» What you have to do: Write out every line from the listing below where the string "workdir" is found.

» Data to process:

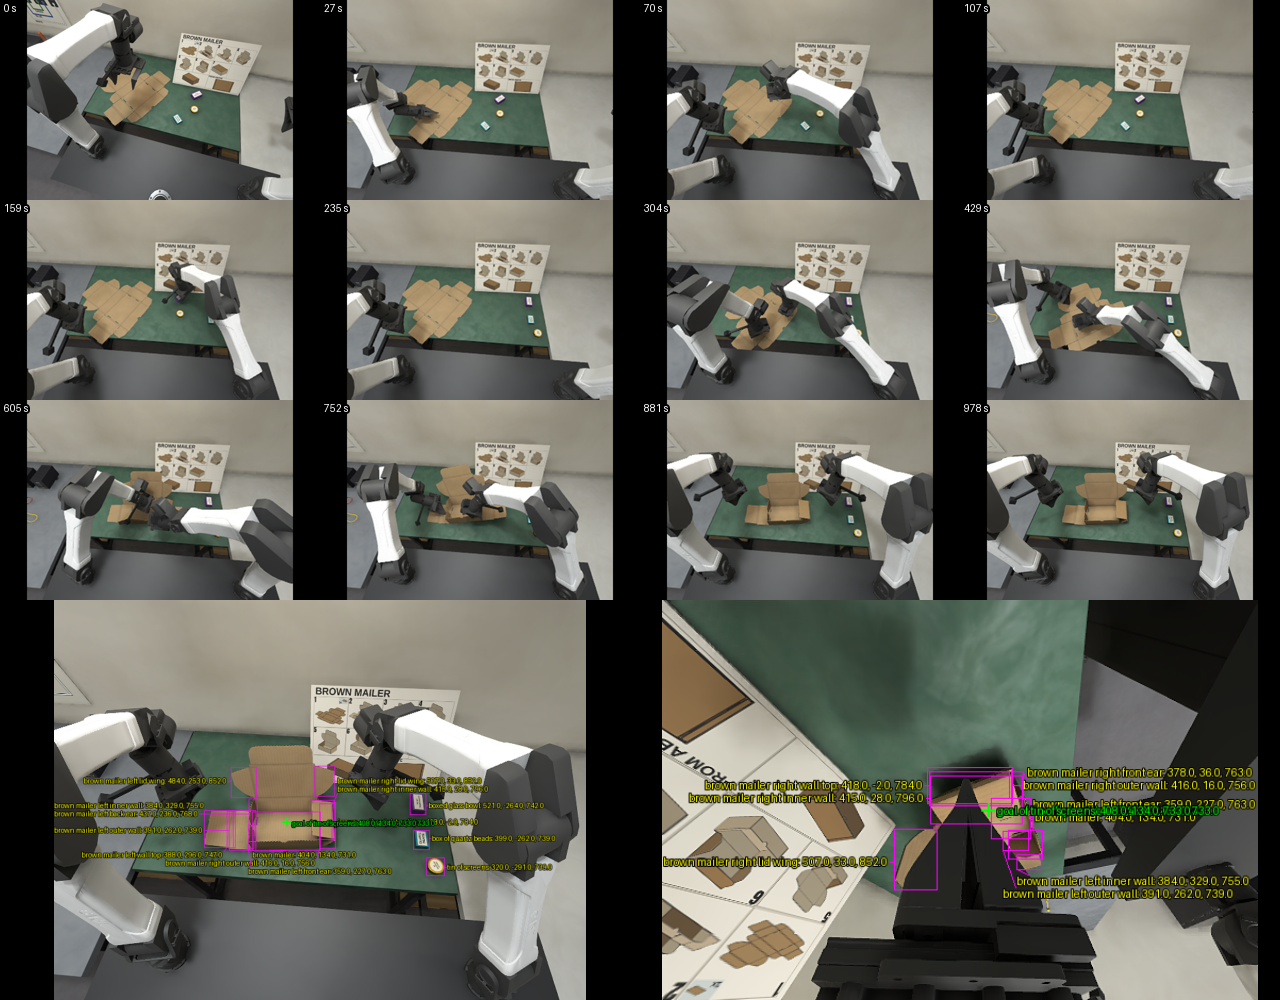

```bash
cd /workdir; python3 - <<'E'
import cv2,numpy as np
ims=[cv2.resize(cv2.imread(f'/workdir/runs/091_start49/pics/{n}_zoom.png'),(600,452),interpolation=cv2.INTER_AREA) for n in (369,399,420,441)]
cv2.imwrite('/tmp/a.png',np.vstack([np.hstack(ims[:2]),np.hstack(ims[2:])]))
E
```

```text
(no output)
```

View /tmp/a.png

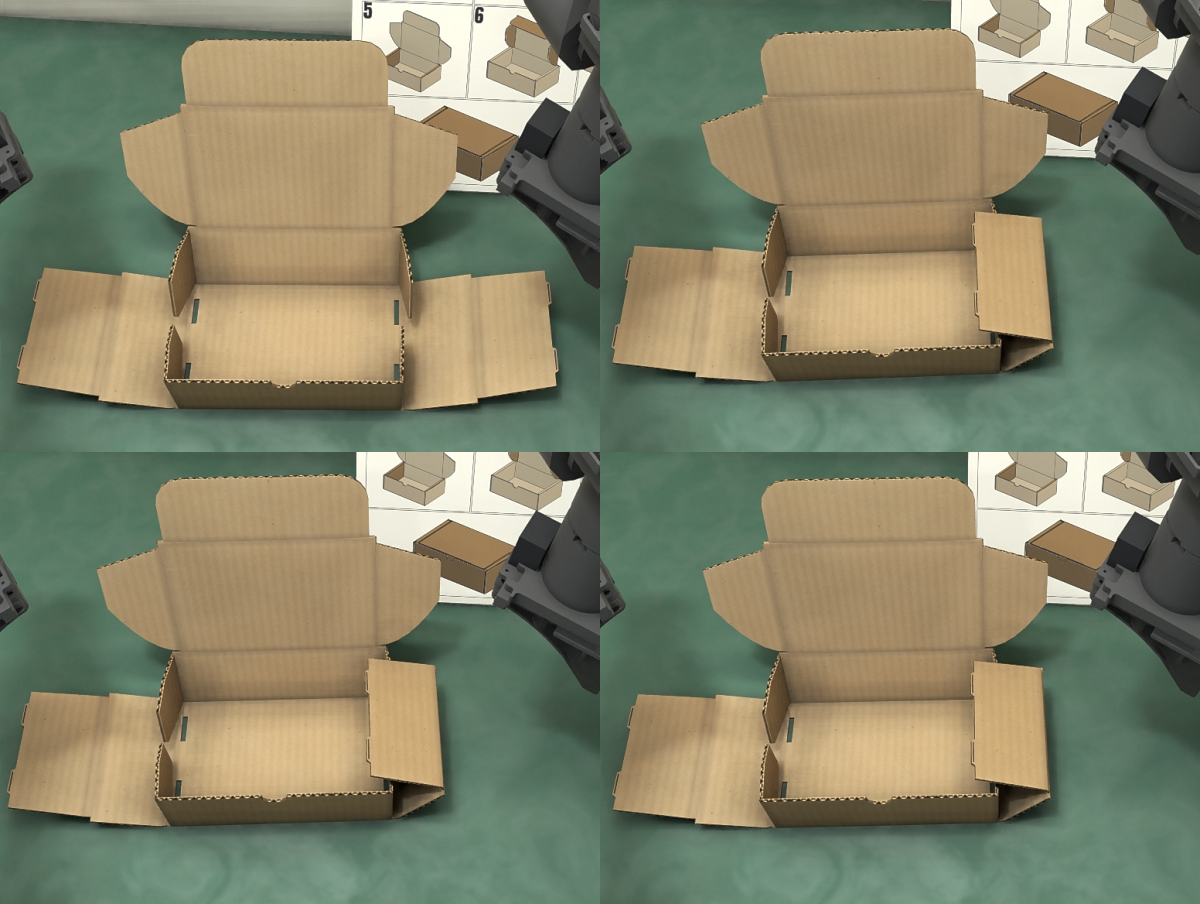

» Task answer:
cd /workdir; python3 - <<'E'
ims=[cv2.resize(cv2.imread(f'/workdir/runs/091_start49/pics/{n}_zoom.png'),(600,452),interpolation=cv2.INTER_AREA) for n in (369,399,420,441)]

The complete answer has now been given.